不再說什麼了。
這滿園的花,都是她一株一株種的!
都是大臨的花。
可見她的心中還是有些思念的。
而她如今唯一能想念的人,就只有自己的七皇兄和那位紀姑娘。
……
平陽侯府。
恭遲和李文世談論完後,便回去了。
此時,李文世一個人坐在亭中。
繼續喝茶。
過了一會,一個男子匆匆前來。
「侯爺。

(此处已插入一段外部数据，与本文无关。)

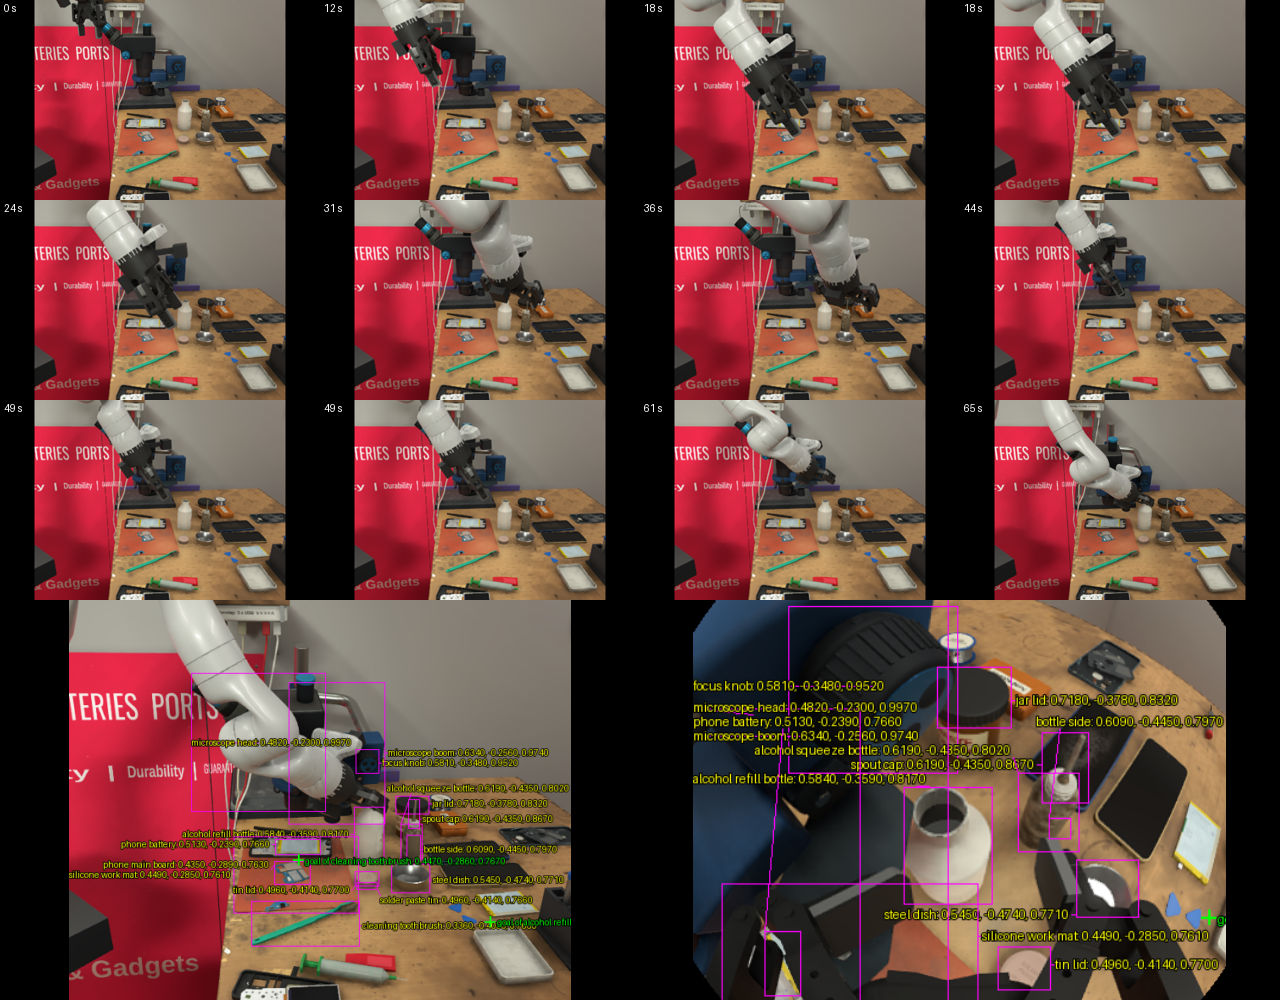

」男子低頭拱手。
李文世喝了口茶,目不斜視的問道:「怎麼樣?」
「回侯爺,世子和小姐停留在邊境小城義烏,暫時還不會動身。」
說道這,李文世的眉頭頓時一皺:「暫時不會動身是什麼意思?」
「世子在義烏接了一樁命案。」
「命案?」
「好像是一樁戲莊裡的白骨案,因為義烏縣令判錯,所以世子接了過來,現在,應該還在查。」
李文世大怒。
手中的茶杯被重重放在了桌上。
「簡直荒唐,官場上的事,豈是他能隨意摻和的?」
氣死了。
來人候在外面,不說話。
李文世:「他整天就知道玩樂,哪裡懂得破什麼案子?胡鬧。」
那人說:「世子似乎認識了一個人,那人竟然能將白骨的生前像畫出來,在義烏人人皆知。」
「哦?那是什麼人?」李文世好奇。
「不清楚,只知道是從大臨來的行商的人。」
「你去查清楚,那些是什麼人?再讓世子和小姐趕緊回來。」
「是。」
來人立刻去了。
李文世在亭中坐了許久——
另一邊。
恭遲迴到家中沒多久,恭士林也回來了。
下人說:「公子,老爺讓你去偏廳。」
恭士林似乎已經知道自己父親找自己是什麼事。
便點頭去了。
一去,就看到恭遲臉色凝重的坐在裡面。
「父親。」
「坐吧。」
恭士林便畢恭畢敬的坐在了旁邊,不發一言。
「你又去了三王府?」
「是。」
「以後少去。」
恩?
恭士林不明,說:「為什麼?」
「最近朝堂出了些事,會有一些影響,所以在事情還沒有解決之前,不要再去三王府。」
「是。」
「還有,你和文殊的婚事,等她回來之後,我就儘快給你們安排。」
「這麼快?」
恭遲看著自己的兒子,說:「你不是應該高興嗎?」
高興?
他從來就沒有說過自己喜歡李文姝。
但——
他還是點了頭:「孩兒當然高興,李姑娘人很好。」
「這是你的福氣,今後我們兩家就是一家人了。」
「是。」
從小到大,沒人真的懂他。就是最好的兄弟三王子那拓也不懂他。